To a degree, these blind observers' fiction of Sunni-Shiite antipathy has been abetted by the Sunnis and Shiites themselves. Understanding the West's interest in ignoring the threat they pose both separately and together, until this week they never made their alliances explicit. What Hizbullah's accord with the al-Qaida-linked Salafists in Tripoli shows is that both forces are now so convinced of the West's weakness, that they believe they have nothing to fear from openly collaborating.
Unlike events in Pakistan, which are the consequence of the nature of Pakistani society and the US's failure to acknowledge the nature of that society, the latest events in Lebanon are at least in part the consequence of Washington's impotent response to their ally Russia's invasion of the US's ally Georgia.
It is often argued that Russia fears Islamic domination no less than the West. And while Russia certainly has good reason for to be concerned about jihadist, its concern has not led it to act as an ally to the West in its fight against the jihadists. To the contrary, like Iran and Syria and their affiliated terror groups, Russia views the US as its true enemy. Like them it seeks to exploit US weaknesses to advance its own position. Russia understands that Iran's ideological foundations make it impossible for Teheran to ever reach an accord with the US. And it exploits the situation to its benefit.
Moscow built Iran a nuclear reactor. It supplies Iran and Syria with advanced weapons systems. Russia's alliance with Iran and Syria advances its interests in two ways. It weakens the US and it ensures that Russia will not be the target of an Iranian nuclear bomb.
Just as the US's failure to back Israel's bid to destroy Hizbullah in Lebanon two years ago paved the way for this week's Hizbullah-al Qaida pact, so the US's weak response to Russia's rape of Georgia has emboldened the Russians, Iranians and Syrians to expose their long-standing strategic alliance. Wednesday Iran condemned Georgia as a "Zionist" state due to its close ties with Israel. Russia returned the favor by defending Iran's satellite launch, and backing Iran's announced intention to build another six nuclear reactors.
Syrian President Bashar Assad capitalized on Russia's anti-US posture by visiting Moscow on Wednesday. Russia set the tone of his visit by condemning Israel for supplying Georgia with military assistance. It then allowed Assad to announce Moscow's intention to supply Syria with the sophisticated Iskander theater defense missile system which Syria has long sought.

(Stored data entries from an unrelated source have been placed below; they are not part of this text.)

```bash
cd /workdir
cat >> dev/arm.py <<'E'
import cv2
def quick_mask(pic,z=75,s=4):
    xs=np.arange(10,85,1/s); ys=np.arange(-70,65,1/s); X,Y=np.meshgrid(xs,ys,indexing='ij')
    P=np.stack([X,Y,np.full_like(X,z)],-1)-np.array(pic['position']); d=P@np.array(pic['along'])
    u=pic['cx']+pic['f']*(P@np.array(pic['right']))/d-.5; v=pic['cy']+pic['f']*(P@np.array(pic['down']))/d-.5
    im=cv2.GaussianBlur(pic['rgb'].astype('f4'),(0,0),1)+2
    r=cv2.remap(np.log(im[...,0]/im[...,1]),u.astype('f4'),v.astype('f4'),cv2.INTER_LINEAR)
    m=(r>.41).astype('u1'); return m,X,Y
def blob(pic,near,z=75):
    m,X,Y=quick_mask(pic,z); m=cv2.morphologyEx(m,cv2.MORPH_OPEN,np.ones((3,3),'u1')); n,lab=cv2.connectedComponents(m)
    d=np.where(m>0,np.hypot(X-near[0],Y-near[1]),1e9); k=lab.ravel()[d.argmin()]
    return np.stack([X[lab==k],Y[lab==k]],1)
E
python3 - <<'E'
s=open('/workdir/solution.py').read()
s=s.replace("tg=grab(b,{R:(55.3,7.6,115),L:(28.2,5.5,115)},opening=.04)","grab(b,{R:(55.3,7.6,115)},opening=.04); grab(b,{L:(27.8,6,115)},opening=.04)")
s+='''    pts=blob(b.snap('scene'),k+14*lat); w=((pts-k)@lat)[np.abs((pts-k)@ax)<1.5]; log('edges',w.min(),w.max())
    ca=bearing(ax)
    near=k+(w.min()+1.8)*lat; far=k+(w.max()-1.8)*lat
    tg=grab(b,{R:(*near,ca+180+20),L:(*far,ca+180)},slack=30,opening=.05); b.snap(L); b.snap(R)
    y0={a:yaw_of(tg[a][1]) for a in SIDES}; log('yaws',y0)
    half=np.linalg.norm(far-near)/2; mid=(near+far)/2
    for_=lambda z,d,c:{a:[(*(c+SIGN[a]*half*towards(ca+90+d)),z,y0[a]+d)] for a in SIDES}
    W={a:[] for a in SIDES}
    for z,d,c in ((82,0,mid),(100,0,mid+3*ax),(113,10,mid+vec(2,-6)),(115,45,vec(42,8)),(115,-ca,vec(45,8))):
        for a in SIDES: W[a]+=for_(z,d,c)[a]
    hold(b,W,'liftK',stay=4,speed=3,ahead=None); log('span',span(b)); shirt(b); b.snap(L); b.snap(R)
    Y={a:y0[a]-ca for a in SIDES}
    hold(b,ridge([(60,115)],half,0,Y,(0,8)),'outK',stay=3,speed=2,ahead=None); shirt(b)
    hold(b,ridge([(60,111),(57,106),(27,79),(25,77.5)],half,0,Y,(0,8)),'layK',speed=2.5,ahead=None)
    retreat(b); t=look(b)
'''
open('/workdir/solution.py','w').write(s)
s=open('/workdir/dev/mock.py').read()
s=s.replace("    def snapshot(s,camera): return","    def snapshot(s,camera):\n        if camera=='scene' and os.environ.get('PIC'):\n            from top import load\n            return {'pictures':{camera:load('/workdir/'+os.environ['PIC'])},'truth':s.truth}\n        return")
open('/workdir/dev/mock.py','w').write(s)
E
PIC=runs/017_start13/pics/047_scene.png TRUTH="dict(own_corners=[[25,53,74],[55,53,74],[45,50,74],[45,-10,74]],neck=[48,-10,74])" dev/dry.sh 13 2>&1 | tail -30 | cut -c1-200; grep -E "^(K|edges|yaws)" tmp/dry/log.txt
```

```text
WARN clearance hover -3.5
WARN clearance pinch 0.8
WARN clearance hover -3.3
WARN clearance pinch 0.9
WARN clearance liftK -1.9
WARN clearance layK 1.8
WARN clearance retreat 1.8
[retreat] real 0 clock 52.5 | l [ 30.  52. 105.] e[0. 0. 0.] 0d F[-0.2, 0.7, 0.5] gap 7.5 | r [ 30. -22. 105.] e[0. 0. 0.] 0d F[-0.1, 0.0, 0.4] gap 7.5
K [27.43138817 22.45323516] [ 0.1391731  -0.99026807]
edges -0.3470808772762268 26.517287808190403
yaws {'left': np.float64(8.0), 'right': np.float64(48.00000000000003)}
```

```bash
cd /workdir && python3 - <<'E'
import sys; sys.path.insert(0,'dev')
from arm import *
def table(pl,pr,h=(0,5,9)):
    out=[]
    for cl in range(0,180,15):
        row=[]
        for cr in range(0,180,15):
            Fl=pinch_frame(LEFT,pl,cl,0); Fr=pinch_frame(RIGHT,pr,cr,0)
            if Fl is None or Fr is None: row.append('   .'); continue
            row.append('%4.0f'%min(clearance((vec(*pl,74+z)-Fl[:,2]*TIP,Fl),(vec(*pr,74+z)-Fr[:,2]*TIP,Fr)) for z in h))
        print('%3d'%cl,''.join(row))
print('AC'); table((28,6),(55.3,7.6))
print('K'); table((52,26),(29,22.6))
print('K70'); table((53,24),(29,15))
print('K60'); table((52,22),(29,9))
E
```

Russia's exploitation of points of US weakness to advance its own position leaves the US with two options. Washington can try to give Russia a better offer than its enemies can. Or the US can work to weaken its enemies by confronting them while strengthening its allies and so force Russia into a cooperative posture. Today there is no deal that the US can offer Russia which can compete with what Russia receives from its alliances with America's enemies. So the first option is moot.
This brings us to option two which is simply the Cold War model of containment, based upon the domino theory of world affairs. Seeing as it already worked once, there is little reason not to return to it now. The US's decision to sign a strategic alliance with Poland was s first small step in the right direction. Diplomatic moves against Russia, like ending Moscow's membership in the G-7 and its association agreement with NATO should already have been carried out.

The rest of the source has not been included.